6 Tips to Keeping Your Finances in Order

There’s a lot that goes into healthy finances. Here are some simple tips to keep your finances in order.

Keeping Your Finances in Order

1. Budgeting

Planning out a budget is the basis of good financial practice. The basic use of a budget is to make sure you have enough money to cover your monthly expenditures, but you can take it a step farther to plan for the future and save money too. You can use a notebook, spreadsheet software or a budgeting app to track your monthly income and bills and estimate fluctuating expenses like groceries. A budget allows you to set goals for how much you want to save and plan out ways to achieve those goals. If, for example, you notice you’ve been spending a lot of money on trips to the movies, a budget can help you notice that pattern so you can make a decision on whether to cut back on movie tickets.

2. Paying off Debt

If you’re dealing with debt, keeping your finances in order and making payments every month can be daunting. Paying it off as soon as you’re able will free up your finances in the long-term. If possible, you can take any money you’re able to set aside each month and add that to your loan payments. Anything you can pay in addition to the minimum monthly payment will help you pay off a loan faster. If you don’t feel comfortable putting a large portion of your monthly income toward loan payments, focus on paying them off one at a time.

For example, auto loan rates tend to be lower than student loan rates. If you have an auto loan rate of 2.19% and a student loan rate of 5.8%, put any extra money toward the student loan to pay that off first and only pay the minimum monthly payment on the auto loan.

3. Refinancing and Consolidating

One of the first steps many people take when seeking to get your finances in order is to look into refinancing and consolidating debt. Refinancing a mortgage can have several advantages. You can lower your monthly payment, change the length of the loan or change an adjustable-rate mortgage to a fixed-rate one. Similarly, consolidating debt can lower your interest rate or monthly payment or give you a reprieve from paying interest for a set period of time where you can focus on paying down the principal balance. Personal loans and credit card debt are the best choices to consolidate.

4. Finding Deals

When you’re looking to save, sometimes you can look into the amount of money you’re paying for certain bills. In some situations, such as internet and cellular providers, car and home insurance and energy usage, you can shop around for better rates than what you’re currently paying. There are payment rate comparison websites available to check or you can do your own research. You can also cancel subscriptions you aren’t using, such as gym memberships or meal preparation kits.

5. Limiting Spending

Online shopping and the buildup of small purchases over time are some of the easiest ways shopping can get out of hand and mess with a budget.
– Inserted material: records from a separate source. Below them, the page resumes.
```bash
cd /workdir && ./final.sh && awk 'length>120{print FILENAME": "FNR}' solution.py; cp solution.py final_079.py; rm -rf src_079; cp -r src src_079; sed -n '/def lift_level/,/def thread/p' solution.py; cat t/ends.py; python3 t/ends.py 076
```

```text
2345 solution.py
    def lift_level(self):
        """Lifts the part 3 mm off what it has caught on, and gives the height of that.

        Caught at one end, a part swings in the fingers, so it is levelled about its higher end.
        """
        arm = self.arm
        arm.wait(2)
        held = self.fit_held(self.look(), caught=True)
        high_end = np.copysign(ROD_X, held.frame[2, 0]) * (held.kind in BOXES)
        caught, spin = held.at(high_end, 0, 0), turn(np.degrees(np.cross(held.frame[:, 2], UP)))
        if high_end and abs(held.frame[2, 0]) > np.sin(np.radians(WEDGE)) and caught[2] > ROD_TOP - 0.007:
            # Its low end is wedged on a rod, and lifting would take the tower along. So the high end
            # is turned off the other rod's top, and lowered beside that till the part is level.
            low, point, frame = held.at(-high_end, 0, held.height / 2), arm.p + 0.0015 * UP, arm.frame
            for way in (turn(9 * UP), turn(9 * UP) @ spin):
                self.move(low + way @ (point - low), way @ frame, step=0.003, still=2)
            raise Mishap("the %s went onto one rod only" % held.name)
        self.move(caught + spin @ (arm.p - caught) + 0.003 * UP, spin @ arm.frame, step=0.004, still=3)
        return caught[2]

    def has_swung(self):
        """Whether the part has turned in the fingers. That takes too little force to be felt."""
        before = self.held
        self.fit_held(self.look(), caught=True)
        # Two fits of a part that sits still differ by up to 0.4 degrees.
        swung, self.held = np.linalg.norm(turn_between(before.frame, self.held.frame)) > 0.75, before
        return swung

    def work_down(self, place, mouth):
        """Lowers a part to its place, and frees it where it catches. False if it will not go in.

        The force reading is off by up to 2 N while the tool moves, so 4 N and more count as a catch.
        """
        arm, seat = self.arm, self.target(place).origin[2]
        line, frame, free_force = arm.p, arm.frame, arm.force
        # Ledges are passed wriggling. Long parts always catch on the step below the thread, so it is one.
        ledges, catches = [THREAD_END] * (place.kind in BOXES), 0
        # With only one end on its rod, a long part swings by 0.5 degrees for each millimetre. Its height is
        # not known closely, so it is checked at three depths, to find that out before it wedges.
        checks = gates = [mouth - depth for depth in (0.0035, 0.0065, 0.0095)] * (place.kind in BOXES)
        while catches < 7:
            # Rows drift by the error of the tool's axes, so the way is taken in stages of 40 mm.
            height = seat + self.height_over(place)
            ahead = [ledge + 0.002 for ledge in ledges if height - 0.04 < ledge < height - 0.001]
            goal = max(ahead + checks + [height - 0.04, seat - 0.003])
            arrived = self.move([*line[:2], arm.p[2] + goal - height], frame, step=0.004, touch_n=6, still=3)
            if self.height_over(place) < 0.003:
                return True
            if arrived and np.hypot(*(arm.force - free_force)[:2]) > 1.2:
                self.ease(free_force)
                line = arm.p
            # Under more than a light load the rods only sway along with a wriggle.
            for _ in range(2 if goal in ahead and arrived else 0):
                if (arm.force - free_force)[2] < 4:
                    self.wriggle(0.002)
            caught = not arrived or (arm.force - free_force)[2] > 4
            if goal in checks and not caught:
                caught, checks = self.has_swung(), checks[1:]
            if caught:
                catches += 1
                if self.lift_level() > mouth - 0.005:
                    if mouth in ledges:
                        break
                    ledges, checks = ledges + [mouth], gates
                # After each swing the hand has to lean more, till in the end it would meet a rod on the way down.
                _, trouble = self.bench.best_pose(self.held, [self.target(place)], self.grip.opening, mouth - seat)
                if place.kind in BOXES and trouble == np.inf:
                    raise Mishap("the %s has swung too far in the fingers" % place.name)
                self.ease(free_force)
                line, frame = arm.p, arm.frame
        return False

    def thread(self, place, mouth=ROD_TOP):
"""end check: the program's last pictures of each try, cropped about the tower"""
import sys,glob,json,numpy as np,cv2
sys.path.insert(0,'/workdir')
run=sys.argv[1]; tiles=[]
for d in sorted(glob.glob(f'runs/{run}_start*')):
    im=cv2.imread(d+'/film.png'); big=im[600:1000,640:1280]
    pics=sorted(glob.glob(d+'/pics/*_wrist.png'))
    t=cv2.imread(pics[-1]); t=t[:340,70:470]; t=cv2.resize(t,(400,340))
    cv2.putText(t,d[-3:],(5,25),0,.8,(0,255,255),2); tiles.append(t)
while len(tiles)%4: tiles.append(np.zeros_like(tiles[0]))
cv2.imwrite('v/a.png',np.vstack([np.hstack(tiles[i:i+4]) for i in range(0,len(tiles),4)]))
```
There are ways you can combat these issues to increase your savings.

Try incorporating no spending days into your month. Once or twice a week, don’t make any leisure purchases. These are things like coffee and take-out. The savings from reducing these types of purchases will save up over time. Shopping online can be completed with the swipe of a finger, and the lack of physically choosing and paying for items makes it easy to ignore price tags. Try to wait at least a day before you decide to make a purchase, and remove shopping apps from your phone to avoid temptation.

6. Building Savings

Most people know about saving for retirement or a big trip, but there are other situations to save for as well. If possible, you should try to put away a little money every month. The goal here is to have an emergency fund to keep you afloat financially for a few months if something happens. Some situations where emergency savings are useful include being involved in unexpected expenses like car accidents or loss of income due to job loss or pay cuts. You should put this money into an easily accessible account like a savings account so you can access the funds immediately if necessary.

Incorporate these tips into your life to shore up your financial wellbeing.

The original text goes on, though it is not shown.